In preparing for a transport, serial killer Wayne Durell (Dan Hildebrand) and other prisoners escape the FBI into the mountains of Absaroka County. Before his arrest, Durell had murdered at least eight Native Americans, one of whom is a young boy Walt promised to find, to harvest their organs and sell on the black market. Walt decides to track Durell on foot in a snowstorm. In town, Vic tangles with the FBI agent in charge (Noam Jenkins), who seems to not care about Walt's welfare. Vic punches the FBI agent and gets banned from the station. Meanwhile, Branch and Henry set out on horseback after Walt. During the pursuit, Walt has hallucinations of several people helping him in their own ways — the young murder victim, Henry, Cady and Detective Fales. He eventually finds Durell thanks to a blood trail that leads to an abandoned mine shaft and a crate full of Durell's black market profits. Longmire and Durell fight until they are totally exhausted. Branch and Henry arrive and find Durell dead on the ground and Walt nearby, sitting motionless against a tree stump. Branch asks Henry if Walt is dead, but Walt slowly raises his head and says, "Not yet."
| 12 | 2 | "Carcasses" | Lodge Kerrigan | Tony Tost | June 3, 2013 | 3.75 |
Holly Whitish (Heather Kafka) finds a dead man's (Patrick Robert Smith) body in her compost pile. The coroner's report shows he ate turducken before he died, leading Walt and his team to a truck stop on the county line. There, they uncover a prostitution ring, and prostitute Delila (Allie MacDonald) tells Walt that the dead man smelled of tar. A local road crew foreman (Chris Ranney) identifies the man as Ross Lanton. Walt and Vic go to Lanton's residence and find Ross Lanton's truck but no one is home. They visit the neighbors and talk to them about Lanton and discover Lanton's wife had filed for divorce and moved back to North Carolina after Greg, the neighbors husband, followed Lanton to the county line truckstop and records video of Ross hiring a prostitute. Greg has a black eye which matches the defensive wounds on Lanton's hands. Meanwhile, after seeing Cady's mail piled up and having no contact with her, Branch visits Henry's bar to ask if he has heard from her, which he hasn't. A drunken Holly appears and admits to knowing Lanton. She has a breakdown and drags a deer carcass into the bar. She tells Walt that Lanton raped her 20 years ago and God has answered her prayers to kill him. After Delila's pimp is arrested, she describes the car that Lanton got into the night he died. Ferg finds the weapon that killed Lanton at Holly's place. On a hunch, Walt questions Holly's 20-year-old son (Devon Graye), who drives a car like the one described. In front of his mother, the son admits to learning Lanton was his father, getting a job to work with him, and killing him when he sees that he still has no respect for women. Finally, Walt calls Cady, but her phone is at her house while she arrives in Denver and asks to speak to Detective Fales.

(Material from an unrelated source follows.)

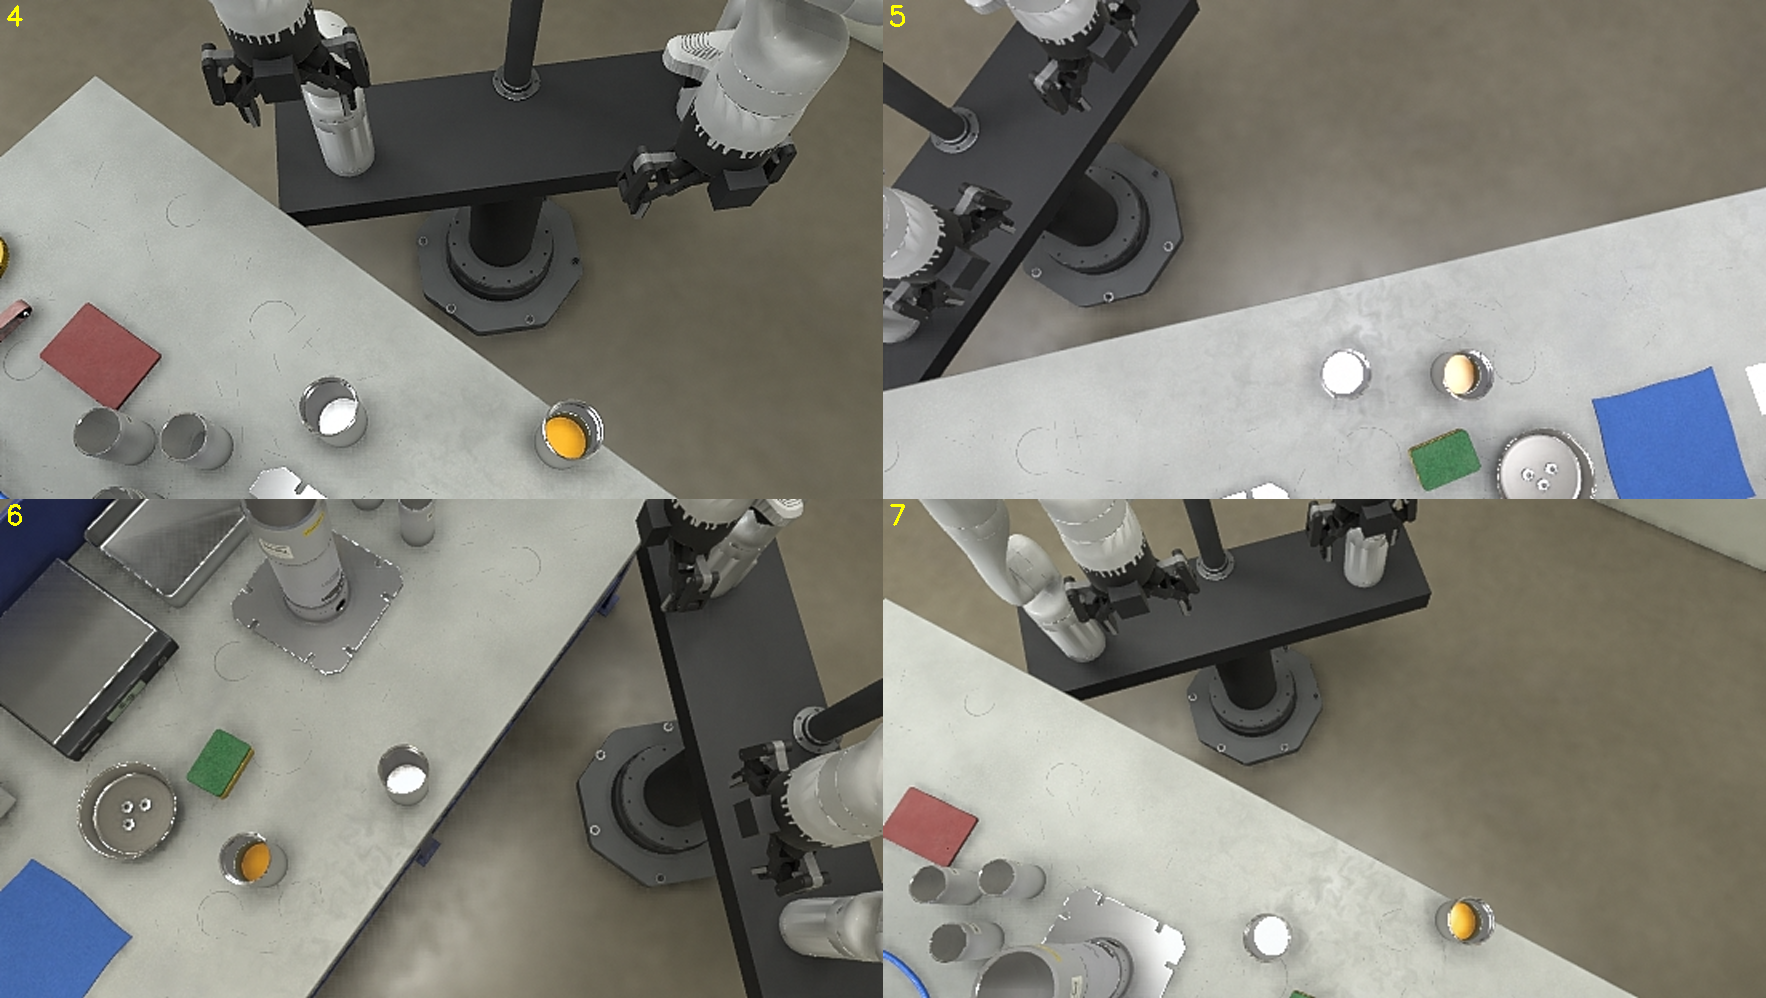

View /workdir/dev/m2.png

| 13 | 3 | "Death Came in Like Thunder" | Gwyneth Horder-Payton | Sarah Nicole Jones | June 10, 2013 | 3.57 |
Basque shepherd Marco Vayas is found dead on his woodland property. He had been poisoned by hemlock that Walt finds in a well. Marco's brothers learn that he was about to sell his land to a lumber company that Jacob Nighthorse (A Martinez) represents. Walt and Vic find one of the Vayas brothers trying to get information from his wife by forcing her head into the water in a well. Walt must sort out who poisoned Marco. He dupes the wife into thinking that hemlock was also in that well and insists she tell him the truth before he can take her for medical attention. She confesses to the murder, planned because she thought Marco was going to sell his property, resulting in less income for the family. Meanwhile in Denver, Cady learns from Fales the details about how her mother was murdered and that the killer was also killed. When asked how Walt has dealt with his wife's death, she mentions that Walt might confide in Henry. Walt receives a call that Henry is now on Fales' list. Henry implies to Walt that he killed the murderer because Walt was unable. They share a drink as a silent vow to protect Henry's secret, as well as Walt's original intent.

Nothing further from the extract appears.